FICCI, Assocham and CII Believe Retrospectively Disclosing Details of Bonds Violates Contract, But Supreme Court’s Decision Renders Contention Infructuous
In a recent development, the Federation of Indian Chambers of Commerce and Industry (FICCI), the Associated Chambers of Commerce and Industry of India (Assocham) and the Confederation of Indian Industry (CII) have raised concerns over the retrospective disclosure of details of bonds. According to these industry bodies, such a move would violate the contract between the government and the bondholders. However, their contention seems to be infructuous as the Supreme Court has already decided on the matter.
The issue at hand pertains to the retrospective disclosure of details of bonds issued by the government. As per the current regulations, the government is required to disclose all the details of the bonds, including the names of the bondholders, to the public. However, the government has proposed to make this disclosure retrospective, which means that the details of the bonds issued in the past will also be made public. This has raised concerns among the industry bodies, who believe that such a move would violate the contract between the government and the bondholders.
FICCI, Assocham and CII have argued that the retrospective disclosure of bond details would go against the principle of sanctity of contracts.
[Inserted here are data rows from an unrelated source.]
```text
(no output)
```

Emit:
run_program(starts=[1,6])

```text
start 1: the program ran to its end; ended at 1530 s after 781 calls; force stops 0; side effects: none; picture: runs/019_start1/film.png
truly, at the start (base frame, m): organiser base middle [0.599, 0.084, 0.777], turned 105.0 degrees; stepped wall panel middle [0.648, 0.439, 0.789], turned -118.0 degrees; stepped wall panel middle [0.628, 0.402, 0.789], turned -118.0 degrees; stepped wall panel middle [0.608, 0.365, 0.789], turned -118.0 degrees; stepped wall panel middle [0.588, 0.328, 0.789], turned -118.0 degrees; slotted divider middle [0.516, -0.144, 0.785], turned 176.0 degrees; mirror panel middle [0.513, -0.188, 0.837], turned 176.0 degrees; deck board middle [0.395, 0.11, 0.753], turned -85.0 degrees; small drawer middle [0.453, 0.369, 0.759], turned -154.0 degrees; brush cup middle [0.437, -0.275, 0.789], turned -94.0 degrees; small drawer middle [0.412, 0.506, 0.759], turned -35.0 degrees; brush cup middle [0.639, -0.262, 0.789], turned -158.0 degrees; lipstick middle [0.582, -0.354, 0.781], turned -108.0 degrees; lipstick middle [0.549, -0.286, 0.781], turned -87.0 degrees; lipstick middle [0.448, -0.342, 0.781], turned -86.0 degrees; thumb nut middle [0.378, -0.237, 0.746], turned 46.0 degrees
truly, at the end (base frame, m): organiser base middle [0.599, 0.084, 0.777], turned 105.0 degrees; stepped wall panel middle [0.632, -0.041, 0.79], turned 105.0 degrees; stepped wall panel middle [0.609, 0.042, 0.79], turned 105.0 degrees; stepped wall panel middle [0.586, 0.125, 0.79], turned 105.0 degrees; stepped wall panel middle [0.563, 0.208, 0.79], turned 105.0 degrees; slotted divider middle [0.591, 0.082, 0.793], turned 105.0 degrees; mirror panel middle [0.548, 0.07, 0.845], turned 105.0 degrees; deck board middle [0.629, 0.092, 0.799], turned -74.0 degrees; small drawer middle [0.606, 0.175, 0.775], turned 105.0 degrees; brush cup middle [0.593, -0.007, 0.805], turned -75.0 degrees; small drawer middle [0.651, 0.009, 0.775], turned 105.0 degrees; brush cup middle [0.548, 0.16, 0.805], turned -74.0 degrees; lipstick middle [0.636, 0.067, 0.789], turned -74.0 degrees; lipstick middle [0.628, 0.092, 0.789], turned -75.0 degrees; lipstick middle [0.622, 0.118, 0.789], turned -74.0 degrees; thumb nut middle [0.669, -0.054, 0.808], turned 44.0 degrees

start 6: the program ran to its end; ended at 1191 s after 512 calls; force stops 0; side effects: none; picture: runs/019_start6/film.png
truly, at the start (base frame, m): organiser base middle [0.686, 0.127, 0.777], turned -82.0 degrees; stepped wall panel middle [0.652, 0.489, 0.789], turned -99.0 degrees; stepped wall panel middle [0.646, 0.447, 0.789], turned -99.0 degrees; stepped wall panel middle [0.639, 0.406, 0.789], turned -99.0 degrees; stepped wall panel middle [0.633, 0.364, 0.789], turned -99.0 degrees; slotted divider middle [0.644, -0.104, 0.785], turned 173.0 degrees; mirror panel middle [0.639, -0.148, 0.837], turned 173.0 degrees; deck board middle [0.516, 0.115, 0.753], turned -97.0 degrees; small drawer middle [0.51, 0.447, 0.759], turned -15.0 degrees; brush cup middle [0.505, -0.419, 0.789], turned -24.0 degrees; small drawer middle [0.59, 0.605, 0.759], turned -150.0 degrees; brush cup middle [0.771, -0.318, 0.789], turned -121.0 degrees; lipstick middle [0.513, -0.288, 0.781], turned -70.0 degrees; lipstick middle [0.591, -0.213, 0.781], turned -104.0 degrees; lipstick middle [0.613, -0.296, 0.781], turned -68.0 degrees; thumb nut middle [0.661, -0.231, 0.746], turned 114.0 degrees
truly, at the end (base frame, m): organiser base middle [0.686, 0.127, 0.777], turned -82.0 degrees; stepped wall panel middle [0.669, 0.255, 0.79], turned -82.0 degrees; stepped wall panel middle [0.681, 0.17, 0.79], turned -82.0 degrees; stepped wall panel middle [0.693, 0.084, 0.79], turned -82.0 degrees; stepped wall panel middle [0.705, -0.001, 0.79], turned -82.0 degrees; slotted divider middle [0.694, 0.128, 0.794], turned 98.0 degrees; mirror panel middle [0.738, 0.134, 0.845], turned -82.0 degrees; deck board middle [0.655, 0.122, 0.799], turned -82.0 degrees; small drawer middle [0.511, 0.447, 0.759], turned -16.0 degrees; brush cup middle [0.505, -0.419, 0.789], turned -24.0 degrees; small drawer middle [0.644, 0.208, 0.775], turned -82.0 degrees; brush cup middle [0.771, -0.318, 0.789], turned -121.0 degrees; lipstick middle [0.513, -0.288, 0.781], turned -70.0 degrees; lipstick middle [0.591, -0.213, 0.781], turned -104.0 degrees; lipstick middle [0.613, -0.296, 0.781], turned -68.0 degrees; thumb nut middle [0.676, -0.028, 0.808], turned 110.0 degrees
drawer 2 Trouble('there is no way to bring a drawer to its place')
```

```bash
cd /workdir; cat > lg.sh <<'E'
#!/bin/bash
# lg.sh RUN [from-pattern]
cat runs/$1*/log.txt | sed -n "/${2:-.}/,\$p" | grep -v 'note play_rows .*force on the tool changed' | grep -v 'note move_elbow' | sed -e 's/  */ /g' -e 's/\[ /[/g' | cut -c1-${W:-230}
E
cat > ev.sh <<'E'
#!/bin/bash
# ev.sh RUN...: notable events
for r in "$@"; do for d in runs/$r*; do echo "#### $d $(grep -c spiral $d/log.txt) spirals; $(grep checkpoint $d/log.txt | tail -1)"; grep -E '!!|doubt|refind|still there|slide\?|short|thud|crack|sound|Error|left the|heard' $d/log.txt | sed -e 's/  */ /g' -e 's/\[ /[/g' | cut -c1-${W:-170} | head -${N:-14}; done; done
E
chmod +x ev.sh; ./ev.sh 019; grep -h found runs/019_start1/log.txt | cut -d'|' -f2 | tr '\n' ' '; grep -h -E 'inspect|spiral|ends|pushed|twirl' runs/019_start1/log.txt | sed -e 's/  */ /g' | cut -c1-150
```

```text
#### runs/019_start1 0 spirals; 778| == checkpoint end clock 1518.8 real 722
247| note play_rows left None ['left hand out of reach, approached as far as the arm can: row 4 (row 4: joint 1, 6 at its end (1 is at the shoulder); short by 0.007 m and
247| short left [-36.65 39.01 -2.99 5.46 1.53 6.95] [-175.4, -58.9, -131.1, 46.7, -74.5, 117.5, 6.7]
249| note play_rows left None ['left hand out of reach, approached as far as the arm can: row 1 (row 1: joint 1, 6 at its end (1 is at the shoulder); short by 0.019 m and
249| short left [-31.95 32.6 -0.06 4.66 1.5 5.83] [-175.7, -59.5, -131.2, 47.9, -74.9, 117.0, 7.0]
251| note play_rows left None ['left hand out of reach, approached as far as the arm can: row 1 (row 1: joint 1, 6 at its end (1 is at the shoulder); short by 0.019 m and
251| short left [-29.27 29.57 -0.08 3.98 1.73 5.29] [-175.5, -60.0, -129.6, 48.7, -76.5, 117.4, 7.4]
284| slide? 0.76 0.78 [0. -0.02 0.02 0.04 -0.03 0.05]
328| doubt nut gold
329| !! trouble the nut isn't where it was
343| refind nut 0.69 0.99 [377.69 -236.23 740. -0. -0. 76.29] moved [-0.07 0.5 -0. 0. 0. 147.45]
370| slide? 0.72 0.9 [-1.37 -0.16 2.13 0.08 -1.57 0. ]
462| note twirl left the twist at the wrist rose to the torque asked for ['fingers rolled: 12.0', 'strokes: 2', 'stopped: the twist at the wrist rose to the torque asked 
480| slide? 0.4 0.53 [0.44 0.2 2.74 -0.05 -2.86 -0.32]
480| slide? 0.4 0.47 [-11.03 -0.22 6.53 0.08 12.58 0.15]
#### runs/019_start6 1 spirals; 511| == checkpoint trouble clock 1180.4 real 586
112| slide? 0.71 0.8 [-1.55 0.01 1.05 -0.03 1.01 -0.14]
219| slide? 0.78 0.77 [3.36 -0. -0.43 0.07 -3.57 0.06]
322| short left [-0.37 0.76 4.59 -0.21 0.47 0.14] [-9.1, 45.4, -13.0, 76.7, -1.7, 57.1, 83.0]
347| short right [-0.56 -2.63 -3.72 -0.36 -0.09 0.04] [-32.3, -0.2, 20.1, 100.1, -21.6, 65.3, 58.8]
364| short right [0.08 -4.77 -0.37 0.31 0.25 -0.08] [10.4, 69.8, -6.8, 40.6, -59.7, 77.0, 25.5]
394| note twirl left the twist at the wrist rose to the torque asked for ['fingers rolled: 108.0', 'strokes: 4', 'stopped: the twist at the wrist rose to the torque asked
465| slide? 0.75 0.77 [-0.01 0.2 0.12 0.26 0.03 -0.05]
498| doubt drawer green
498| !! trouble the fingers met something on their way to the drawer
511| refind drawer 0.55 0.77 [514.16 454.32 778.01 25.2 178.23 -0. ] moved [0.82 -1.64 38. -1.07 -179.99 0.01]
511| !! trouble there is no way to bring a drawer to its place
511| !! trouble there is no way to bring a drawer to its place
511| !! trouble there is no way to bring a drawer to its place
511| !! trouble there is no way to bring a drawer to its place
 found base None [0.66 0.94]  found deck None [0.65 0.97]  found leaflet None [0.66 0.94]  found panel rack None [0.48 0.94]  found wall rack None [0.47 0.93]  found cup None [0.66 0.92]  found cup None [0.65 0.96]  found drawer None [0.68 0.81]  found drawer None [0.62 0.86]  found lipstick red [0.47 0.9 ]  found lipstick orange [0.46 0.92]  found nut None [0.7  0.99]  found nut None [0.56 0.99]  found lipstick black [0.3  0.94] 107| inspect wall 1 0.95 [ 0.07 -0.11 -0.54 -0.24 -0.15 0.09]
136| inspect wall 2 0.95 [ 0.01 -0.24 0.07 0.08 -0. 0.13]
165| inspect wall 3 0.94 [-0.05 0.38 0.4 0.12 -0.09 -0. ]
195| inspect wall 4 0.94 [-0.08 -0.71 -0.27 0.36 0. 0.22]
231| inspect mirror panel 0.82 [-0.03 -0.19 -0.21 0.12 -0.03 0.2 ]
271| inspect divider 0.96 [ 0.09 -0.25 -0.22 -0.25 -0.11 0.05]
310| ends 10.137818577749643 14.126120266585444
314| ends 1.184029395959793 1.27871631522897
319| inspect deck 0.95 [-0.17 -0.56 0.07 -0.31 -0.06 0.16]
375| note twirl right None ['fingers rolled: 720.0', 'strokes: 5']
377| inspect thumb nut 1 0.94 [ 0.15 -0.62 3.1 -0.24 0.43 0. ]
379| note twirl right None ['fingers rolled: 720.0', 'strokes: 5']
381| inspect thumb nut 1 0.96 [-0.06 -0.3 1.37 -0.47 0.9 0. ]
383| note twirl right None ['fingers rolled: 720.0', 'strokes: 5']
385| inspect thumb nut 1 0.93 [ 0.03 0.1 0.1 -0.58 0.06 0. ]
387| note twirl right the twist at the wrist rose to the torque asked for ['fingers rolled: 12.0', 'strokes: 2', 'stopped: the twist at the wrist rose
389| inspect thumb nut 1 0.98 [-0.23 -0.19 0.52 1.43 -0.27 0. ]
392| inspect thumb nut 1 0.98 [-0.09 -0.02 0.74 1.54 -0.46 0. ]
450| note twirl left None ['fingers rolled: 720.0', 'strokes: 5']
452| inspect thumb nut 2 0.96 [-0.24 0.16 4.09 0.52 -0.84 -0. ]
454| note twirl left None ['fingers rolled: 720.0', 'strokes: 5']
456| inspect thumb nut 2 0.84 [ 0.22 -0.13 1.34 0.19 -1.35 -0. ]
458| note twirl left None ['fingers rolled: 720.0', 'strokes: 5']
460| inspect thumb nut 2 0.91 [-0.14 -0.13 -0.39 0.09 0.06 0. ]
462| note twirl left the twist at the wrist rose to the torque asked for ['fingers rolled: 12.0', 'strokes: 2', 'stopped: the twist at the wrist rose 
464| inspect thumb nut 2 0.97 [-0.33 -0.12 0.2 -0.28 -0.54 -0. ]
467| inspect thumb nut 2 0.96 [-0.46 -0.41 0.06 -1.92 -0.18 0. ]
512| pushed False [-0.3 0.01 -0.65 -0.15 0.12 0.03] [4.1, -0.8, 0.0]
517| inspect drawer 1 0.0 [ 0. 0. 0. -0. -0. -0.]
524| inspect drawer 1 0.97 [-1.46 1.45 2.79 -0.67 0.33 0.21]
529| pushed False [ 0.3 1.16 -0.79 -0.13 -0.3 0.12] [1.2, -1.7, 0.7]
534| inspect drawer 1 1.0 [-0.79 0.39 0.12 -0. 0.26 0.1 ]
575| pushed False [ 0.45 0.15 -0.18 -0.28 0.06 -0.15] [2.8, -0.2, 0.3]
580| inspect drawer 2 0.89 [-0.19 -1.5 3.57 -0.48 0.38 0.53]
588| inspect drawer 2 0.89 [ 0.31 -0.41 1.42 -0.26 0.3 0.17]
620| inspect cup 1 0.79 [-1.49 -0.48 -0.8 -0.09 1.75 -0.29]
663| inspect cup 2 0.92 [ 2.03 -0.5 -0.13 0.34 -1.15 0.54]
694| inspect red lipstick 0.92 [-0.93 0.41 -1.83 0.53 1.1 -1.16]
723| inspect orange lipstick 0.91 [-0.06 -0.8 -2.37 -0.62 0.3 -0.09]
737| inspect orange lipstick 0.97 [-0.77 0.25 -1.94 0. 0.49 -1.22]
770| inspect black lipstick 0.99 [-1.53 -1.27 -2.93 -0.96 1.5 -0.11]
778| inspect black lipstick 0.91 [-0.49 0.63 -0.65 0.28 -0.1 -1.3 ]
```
They believe that the bondholders have entered into a contract with the government based on certain terms and conditions, and any changes to these terms would be a breach of trust. They have also expressed concerns over the impact this move would have on the bond market, as it could lead to a loss of confidence among investors.
However, their arguments seem to be infructuous as the Supreme Court has already given its verdict on the matter. In a landmark judgment in 2015, the apex court had ruled that the government is obligated to disclose all the details of bonds, including the names of the bondholders, to the public. The court had also stated that the government cannot hide behind the veil of confidentiality to protect the interests of certain individuals or entities. This decision was hailed as a major step towards transparency and accountability in the financial sector.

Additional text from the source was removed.